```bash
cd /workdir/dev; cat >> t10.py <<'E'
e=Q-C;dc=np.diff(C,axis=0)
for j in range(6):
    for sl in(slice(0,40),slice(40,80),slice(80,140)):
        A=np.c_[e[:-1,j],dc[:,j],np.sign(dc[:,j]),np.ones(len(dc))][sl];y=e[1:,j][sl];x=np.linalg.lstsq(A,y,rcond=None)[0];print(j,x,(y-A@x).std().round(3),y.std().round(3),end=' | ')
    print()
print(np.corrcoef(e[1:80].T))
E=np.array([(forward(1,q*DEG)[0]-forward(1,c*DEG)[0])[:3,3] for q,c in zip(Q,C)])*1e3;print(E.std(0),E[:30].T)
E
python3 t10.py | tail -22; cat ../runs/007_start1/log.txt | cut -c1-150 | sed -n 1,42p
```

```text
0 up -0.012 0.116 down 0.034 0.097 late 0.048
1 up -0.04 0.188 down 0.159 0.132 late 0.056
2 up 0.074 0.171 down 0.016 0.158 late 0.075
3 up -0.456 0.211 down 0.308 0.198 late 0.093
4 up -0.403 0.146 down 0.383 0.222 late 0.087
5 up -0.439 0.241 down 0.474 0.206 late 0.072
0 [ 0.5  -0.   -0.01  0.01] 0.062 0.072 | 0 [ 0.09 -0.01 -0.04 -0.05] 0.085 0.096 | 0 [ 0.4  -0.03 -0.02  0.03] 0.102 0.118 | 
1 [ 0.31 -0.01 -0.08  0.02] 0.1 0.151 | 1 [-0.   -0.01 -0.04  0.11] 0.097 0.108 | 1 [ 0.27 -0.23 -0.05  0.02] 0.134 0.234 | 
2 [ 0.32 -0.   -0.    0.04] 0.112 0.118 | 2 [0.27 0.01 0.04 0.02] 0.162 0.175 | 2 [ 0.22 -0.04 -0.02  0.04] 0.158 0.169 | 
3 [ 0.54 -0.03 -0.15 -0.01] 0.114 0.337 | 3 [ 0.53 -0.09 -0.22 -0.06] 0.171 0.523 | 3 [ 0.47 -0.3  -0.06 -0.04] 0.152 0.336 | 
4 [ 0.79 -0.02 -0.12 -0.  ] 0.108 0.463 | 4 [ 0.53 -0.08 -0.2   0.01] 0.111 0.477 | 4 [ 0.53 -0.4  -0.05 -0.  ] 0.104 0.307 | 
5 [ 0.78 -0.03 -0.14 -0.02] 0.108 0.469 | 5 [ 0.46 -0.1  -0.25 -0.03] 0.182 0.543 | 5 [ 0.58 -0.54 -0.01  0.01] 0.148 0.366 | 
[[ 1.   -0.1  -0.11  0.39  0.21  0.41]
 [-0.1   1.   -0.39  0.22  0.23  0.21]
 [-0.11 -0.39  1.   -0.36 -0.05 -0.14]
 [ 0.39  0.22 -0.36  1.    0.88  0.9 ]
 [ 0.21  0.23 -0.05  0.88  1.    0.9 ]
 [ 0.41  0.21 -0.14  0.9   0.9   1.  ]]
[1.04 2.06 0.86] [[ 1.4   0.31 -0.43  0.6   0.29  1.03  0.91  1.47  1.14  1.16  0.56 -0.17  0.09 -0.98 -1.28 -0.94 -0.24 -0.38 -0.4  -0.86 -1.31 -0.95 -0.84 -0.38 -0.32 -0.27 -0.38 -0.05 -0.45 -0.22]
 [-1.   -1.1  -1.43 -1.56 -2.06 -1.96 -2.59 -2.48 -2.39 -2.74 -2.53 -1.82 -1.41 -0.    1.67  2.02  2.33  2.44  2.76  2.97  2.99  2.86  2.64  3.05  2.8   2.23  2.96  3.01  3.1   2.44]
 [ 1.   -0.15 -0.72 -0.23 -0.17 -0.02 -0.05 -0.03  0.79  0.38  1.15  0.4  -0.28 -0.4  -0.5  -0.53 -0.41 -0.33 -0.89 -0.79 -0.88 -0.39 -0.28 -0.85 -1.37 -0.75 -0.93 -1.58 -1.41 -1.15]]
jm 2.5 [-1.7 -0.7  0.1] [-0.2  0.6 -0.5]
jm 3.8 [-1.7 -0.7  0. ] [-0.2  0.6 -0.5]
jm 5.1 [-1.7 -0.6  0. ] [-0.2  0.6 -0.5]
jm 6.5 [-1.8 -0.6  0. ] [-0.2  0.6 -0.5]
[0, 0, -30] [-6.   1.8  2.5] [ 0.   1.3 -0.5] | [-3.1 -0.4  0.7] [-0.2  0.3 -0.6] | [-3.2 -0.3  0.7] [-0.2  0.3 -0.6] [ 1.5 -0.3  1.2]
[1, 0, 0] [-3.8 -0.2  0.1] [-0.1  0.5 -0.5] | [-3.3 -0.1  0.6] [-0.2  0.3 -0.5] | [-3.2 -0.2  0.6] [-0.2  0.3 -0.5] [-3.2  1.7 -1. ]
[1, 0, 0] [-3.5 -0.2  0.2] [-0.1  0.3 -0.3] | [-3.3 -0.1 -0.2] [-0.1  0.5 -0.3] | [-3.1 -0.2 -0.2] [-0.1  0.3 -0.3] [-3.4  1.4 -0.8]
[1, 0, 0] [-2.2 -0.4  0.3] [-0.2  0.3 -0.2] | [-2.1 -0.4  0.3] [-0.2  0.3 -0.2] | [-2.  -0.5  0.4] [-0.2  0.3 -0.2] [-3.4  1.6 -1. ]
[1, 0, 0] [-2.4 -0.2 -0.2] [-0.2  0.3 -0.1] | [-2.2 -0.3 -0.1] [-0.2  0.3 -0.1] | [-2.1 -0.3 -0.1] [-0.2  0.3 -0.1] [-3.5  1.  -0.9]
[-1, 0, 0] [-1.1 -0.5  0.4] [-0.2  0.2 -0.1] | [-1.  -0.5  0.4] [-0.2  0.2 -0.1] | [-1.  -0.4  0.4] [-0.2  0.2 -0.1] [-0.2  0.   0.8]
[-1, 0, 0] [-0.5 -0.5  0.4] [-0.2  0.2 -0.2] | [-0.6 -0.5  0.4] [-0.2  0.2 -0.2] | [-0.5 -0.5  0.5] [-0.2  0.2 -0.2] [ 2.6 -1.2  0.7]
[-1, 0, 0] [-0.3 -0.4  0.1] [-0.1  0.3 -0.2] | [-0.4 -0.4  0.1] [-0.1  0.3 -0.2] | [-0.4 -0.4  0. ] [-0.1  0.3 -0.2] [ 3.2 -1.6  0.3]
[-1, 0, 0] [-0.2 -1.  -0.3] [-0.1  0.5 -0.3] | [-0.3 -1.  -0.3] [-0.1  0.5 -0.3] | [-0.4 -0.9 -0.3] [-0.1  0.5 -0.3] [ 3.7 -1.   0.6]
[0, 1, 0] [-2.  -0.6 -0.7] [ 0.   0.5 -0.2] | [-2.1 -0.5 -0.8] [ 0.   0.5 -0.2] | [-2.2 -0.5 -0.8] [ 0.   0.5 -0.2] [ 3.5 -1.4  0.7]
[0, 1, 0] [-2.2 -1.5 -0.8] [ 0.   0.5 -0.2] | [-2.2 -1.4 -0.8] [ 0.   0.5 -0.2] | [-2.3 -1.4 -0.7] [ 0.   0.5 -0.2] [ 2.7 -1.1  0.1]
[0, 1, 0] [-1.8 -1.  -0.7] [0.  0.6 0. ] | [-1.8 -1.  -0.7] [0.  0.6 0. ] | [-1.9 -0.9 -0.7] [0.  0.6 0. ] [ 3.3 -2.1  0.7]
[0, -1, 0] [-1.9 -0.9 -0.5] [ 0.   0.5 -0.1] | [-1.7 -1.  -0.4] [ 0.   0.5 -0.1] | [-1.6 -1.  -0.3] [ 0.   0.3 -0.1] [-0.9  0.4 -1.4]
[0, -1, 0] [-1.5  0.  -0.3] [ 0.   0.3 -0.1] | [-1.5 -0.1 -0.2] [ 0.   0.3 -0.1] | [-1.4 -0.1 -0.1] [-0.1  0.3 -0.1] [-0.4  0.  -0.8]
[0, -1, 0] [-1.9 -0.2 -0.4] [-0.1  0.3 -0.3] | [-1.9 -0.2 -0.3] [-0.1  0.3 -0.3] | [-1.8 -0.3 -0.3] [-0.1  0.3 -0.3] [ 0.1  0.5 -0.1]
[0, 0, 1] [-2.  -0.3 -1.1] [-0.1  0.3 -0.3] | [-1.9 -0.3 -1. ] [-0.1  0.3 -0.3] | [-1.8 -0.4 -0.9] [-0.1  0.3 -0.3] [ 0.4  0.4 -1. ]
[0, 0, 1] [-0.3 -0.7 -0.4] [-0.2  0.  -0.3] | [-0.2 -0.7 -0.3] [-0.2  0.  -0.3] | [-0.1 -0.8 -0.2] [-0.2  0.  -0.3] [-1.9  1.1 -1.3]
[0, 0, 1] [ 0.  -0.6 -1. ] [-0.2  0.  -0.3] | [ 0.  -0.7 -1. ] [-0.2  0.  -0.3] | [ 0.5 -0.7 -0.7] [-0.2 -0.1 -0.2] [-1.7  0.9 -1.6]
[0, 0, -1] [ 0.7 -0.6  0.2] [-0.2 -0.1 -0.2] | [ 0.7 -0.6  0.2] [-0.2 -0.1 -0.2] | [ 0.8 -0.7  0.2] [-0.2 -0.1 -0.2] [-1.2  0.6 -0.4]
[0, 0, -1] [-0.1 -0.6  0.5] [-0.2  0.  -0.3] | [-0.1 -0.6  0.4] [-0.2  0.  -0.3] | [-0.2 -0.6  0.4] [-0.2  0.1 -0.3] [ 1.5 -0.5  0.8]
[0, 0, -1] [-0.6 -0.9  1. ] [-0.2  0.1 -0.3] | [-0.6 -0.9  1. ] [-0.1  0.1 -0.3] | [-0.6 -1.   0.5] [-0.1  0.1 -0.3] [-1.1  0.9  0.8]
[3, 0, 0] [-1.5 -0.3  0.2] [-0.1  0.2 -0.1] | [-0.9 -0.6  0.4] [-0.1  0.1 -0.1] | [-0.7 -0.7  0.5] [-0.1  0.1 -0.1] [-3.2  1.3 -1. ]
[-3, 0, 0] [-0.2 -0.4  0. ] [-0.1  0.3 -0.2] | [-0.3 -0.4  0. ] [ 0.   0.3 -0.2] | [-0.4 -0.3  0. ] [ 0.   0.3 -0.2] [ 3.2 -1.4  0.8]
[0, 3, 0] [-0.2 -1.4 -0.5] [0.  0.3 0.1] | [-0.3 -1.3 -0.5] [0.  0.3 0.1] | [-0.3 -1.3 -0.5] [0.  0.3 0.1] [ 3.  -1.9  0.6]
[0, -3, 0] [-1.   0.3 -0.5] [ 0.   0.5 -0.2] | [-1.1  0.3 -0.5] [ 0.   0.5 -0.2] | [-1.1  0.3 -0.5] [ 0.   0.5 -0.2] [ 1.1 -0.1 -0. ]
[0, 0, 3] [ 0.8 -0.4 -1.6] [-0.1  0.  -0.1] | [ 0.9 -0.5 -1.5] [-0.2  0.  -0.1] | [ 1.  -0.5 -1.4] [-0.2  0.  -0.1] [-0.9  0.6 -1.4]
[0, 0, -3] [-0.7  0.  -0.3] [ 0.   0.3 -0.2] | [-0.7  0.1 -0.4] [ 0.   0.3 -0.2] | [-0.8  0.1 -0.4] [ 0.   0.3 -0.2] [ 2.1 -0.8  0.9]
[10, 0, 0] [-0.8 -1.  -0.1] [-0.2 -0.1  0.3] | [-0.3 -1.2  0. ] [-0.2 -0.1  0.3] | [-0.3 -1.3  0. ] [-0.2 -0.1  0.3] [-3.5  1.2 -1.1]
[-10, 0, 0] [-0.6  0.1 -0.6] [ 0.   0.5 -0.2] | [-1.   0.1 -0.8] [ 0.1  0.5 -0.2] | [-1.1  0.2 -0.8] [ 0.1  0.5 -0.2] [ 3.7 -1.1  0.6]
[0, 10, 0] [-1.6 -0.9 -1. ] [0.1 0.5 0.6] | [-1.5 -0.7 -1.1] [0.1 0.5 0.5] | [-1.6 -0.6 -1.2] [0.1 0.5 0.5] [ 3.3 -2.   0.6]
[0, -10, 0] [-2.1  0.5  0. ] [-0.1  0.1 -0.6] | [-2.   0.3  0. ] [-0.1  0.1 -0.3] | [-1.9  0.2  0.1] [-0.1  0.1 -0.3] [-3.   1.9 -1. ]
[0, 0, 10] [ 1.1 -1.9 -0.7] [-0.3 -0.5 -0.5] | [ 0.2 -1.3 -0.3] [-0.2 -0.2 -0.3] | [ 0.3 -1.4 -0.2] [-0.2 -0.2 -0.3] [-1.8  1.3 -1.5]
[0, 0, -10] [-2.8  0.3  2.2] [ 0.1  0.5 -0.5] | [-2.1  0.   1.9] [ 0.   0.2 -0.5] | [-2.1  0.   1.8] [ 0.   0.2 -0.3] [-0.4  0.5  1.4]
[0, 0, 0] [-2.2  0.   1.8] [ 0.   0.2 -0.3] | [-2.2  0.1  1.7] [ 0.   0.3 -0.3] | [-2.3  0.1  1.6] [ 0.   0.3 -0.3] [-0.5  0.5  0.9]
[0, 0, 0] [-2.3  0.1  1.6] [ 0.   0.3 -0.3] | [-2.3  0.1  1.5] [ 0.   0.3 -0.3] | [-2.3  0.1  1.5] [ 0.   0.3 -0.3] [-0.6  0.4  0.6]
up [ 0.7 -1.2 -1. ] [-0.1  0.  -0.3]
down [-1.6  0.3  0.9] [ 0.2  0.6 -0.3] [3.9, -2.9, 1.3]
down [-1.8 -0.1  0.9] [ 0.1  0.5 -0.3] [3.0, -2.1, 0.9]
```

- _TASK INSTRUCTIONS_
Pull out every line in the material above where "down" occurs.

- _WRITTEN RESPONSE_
0 up -0.012 0.116 down 0.034 0.097 late 0.048
1 up -0.04 0.188 down 0.159 0.132 late 0.056
2 up 0.074 0.171 down 0.016 0.158 late 0.075
3 up -0.456 0.211 down 0.308 0.198 late 0.093
4 up -0.403 0.146 down 0.383 0.222 late 0.087
5 up -0.439 0.241 down 0.474 0.206 late 0.072
down [-1.6  0.3  0.9] [ 0.2  0.6 -0.3] [3.9, -2.9, 1.3]
down [-1.8 -0.1  0.9] [ 0.1  0.5 -0.3] [3.0, -2.1, 0.9]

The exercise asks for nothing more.